To wit: The company gathered together 16 analysts in November at its Rhode Island operations and gave them a rundown of the business from top to bottom.
“We have found that when analysts are educated, they don’t have to make guesses,” Esser said. “We didn’t have all good news. We were up front about our challenges, including things like our maturing markets and increased competition. We took them through the economy of our company.”
Hayes says that while Cox doesn’t have public shareholders anymore, there are public debtholders to inform and the company has a philosophical obligation to provide information publicly that supports their ability to trade the bonds.
DRIVING INITIATIVES
Cox and Esser have clearly taken a lead role in industry initiatives, as well as public policy. In addition to serving on the National Cable & Telecommunications Association’s Executive Committee, Esser serves on the board of C-SPAN; the CTAM Educational Foundation; CableLabs; and Cable in the Classroom. Additionally, he is an advisory board member of both the Association of Cable Communicators and the National Association for Multi-Ethnicity in Communications.
Esser used to sit on Discovery Networks’ board, but gave up his seat at the table when Cox traded its 25% stake in Discovery for ownership of Travel Media Inc., which owns The Travel Channel and TravelChannel.com.
“Pat has had a significant impact on the cable industry with his keen insights on public policy and his long-held commitment to the customer,” said Time Warner Cable CEO Glenn Britt. “Pat’s energy and enthusiasm clearly demonstrates his passion for this industry, which I’m sure his colleagues in Atlanta witness every day.
“He’s been a terrific colleague on the NCTA Executive Committee, and I look forward to continuing to work with him on the issues that shape our industry. Pat is a natural champion of this industry and his voice plays an important role in telling cable’s story.”
Cox just does things right, said Insight Communications chief operating officer Dinni Jain. “I am one of the most unabashed admirers of Cox and it goes back to my days of working in the U.K. We had to be good at customer service.
“I was researching who was doing well in the U.S. with that and the list was small. In fact, it was basically just Cox. They approached things differently from other operators and they were taking hits from Wall Street for investing in customer service. But they were unfazed about that. They knew they were doing the right thing.”
A BIG-PICTURE GUY
Cox’s emphasis on making the customer happy may have started with Robbins, but Esser is taking it to another level, Dain said. “Pat is as solid an operator that exists today. He’s enormously talented and understands the big things. He builds strong teams and you get the pride he feels for them.”

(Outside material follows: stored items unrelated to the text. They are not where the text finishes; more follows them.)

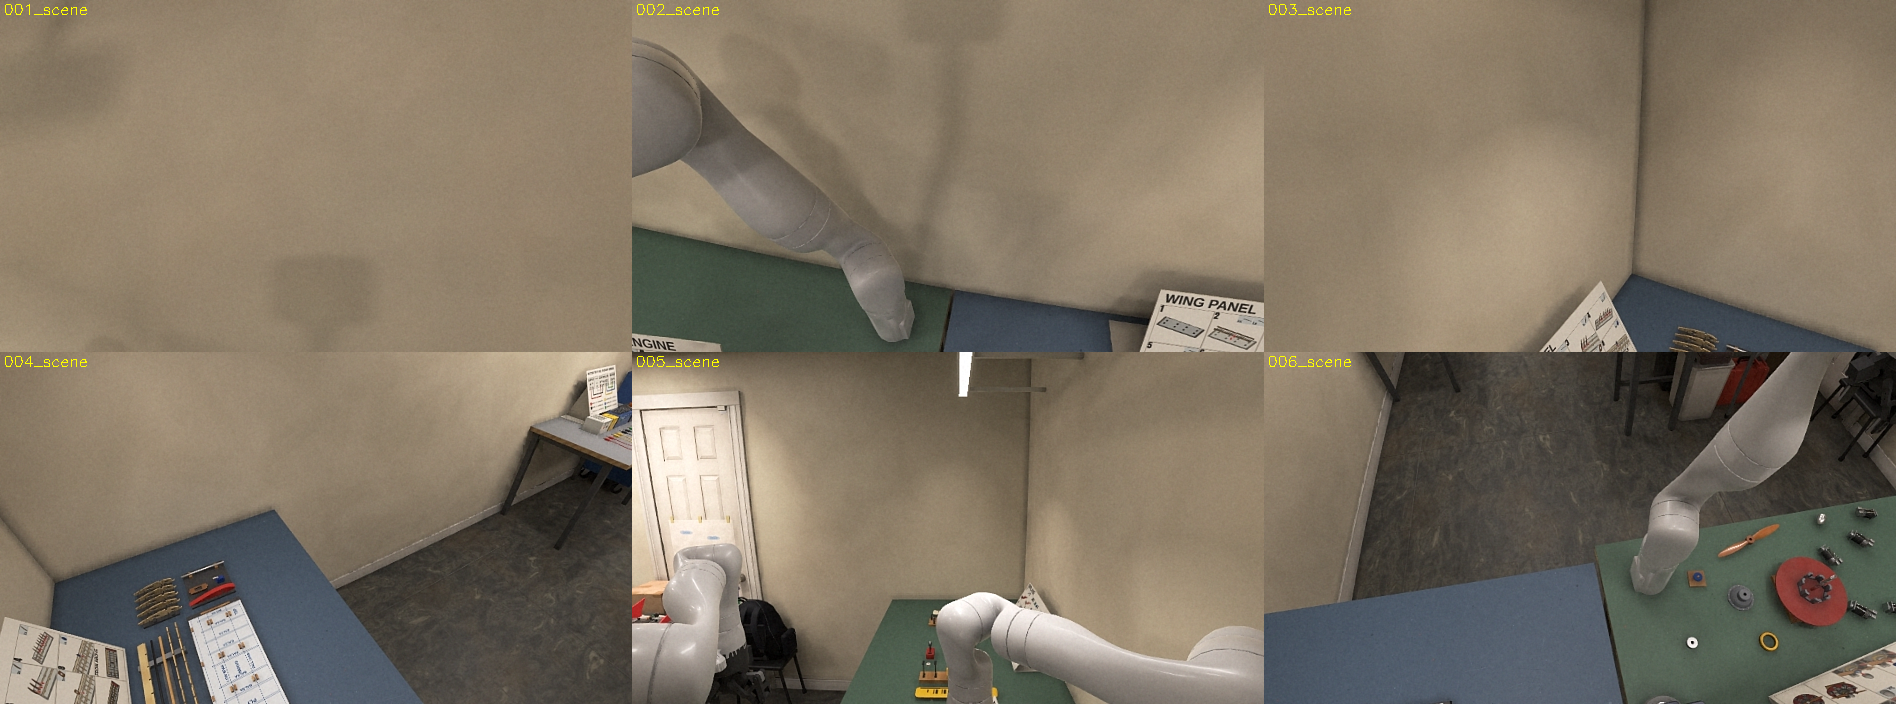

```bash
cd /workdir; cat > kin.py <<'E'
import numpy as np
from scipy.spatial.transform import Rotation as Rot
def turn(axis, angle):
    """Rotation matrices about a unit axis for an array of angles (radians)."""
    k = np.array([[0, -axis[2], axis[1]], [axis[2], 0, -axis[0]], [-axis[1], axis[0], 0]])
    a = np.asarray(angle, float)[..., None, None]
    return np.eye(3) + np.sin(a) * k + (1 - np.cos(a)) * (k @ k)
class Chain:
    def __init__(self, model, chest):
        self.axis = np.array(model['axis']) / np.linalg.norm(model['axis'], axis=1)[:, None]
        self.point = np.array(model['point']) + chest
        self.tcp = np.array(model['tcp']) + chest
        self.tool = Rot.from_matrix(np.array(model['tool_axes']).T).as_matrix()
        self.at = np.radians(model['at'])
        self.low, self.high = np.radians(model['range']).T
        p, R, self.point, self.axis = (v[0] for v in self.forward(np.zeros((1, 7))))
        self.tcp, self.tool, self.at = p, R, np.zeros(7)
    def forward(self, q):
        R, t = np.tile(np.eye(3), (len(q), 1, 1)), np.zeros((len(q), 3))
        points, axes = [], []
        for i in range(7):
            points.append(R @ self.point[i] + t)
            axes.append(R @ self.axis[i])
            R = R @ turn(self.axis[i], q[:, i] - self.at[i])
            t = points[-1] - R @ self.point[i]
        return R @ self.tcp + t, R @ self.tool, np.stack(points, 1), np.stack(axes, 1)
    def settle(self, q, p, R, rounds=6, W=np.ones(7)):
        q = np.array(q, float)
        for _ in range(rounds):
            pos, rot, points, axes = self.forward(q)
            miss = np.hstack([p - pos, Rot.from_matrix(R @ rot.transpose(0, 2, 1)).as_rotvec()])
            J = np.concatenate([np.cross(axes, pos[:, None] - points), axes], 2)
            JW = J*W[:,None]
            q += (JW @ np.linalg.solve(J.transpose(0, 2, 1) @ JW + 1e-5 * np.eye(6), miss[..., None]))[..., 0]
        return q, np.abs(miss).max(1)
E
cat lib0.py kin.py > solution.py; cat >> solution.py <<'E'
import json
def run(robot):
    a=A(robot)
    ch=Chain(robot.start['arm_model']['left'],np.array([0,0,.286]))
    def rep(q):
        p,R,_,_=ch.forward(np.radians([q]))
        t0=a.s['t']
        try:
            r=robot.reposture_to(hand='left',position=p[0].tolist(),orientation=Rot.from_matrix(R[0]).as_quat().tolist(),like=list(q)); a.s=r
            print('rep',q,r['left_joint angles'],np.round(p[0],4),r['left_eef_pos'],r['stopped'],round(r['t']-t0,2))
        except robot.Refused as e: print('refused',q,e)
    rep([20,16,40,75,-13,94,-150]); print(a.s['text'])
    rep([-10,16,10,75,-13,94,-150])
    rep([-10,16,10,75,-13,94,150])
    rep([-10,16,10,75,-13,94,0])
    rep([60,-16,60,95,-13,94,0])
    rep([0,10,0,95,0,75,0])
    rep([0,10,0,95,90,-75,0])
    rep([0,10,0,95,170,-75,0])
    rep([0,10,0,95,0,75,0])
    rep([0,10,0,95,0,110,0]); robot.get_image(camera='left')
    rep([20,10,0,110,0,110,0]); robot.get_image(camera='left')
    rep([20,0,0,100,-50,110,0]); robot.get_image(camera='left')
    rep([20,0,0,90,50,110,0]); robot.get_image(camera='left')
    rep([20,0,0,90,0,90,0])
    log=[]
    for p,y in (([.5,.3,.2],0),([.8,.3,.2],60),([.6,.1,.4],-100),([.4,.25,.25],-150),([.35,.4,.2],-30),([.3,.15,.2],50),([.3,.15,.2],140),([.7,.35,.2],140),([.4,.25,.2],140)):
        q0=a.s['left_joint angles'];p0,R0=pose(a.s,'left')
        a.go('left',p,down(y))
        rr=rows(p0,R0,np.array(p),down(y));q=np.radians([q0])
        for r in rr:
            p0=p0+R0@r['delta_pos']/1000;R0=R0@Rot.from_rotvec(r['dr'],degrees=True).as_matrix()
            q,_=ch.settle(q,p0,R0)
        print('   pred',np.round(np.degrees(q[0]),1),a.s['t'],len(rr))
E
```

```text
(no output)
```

Esser is one of the few senior executives in the industry who can talk about the importance of diversity without a false ring of political correctness, Dain said. “It’s not just words for Pat. It’s the way he lives.”
Of all the accomplishments and accolades bestowed on Cox in recent years, Hayes said he’s particularly proud of being on Diversity Inc.’s top 50 list and as the top employer in the cable industry.
“Pat has been particularly instrumental in driving our success across the all-important employee front,” he said. “This demonstrates the values he shares with the company.”